HAPPY BIRTHDAY





今日は徹の誕生日。彼の誕生日をお祝いするのは何度目になるだろうと着替えながら考える。


ずっと幼馴染として育ってきた徹。もちろんはじめも一緒。親同士が仲良くて物心ついたときにはもう一緒にいた気がするけれど、初めてプレゼントを渡したのは小学校三年生くらいだったかな。ちょうど今から10年前か、と懐かしい気持ちになった。

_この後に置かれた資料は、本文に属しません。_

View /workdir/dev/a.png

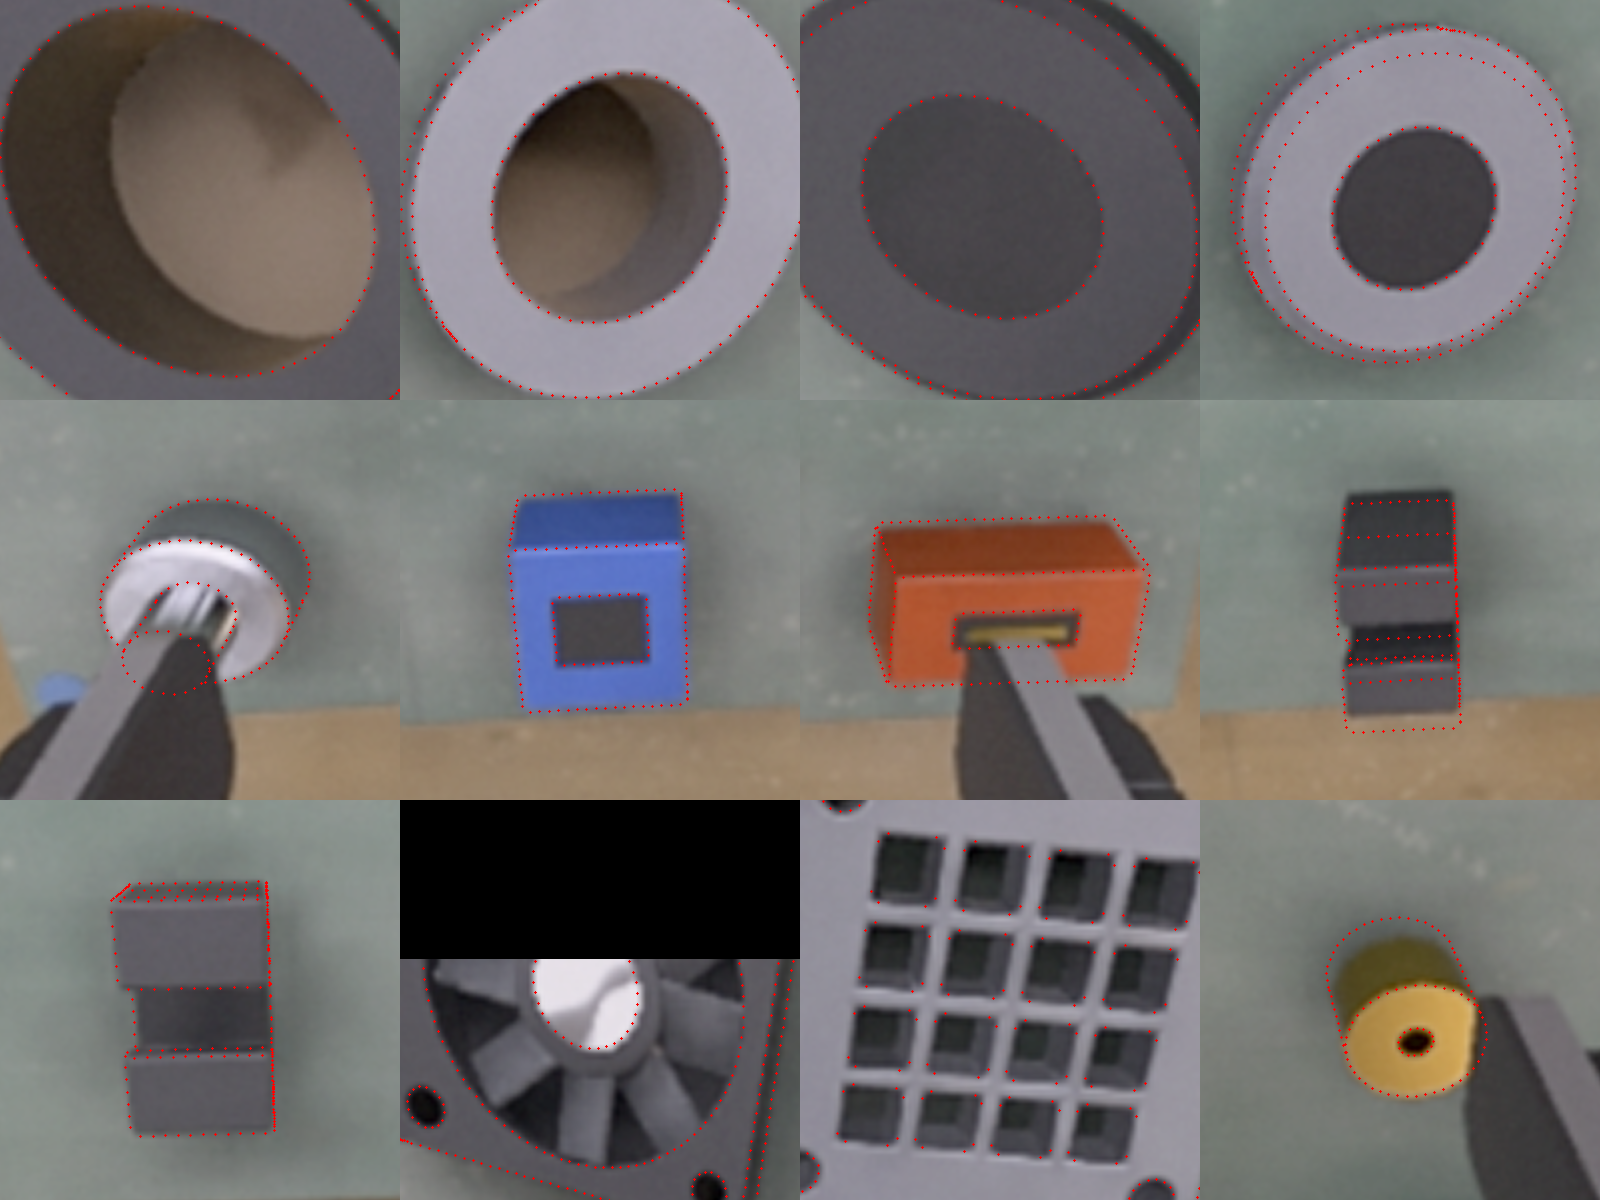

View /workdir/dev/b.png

朝食を終えて一息ついたところで毎朝恒例のチャイムが鳴り、行ってきますと言って家を出る。


「おはよ」
「おはよう」
「今日はじめは?」


毎朝三人一緒に朝練に向かうのが恒例だけど、今朝はそこにいない。


「今日は先行くって連絡きたよ」
「そっか」
「じゃあ行こっか」
「うん」


並んで歩き出すと、するっと指を絡めてくる。


「今日くらいいいよね?」
「…学校見えるまでだからね」

やったー、と嬉しそうに笑う徹。普段ははじめもいるからこんなことはしないけど、たまにはいいか。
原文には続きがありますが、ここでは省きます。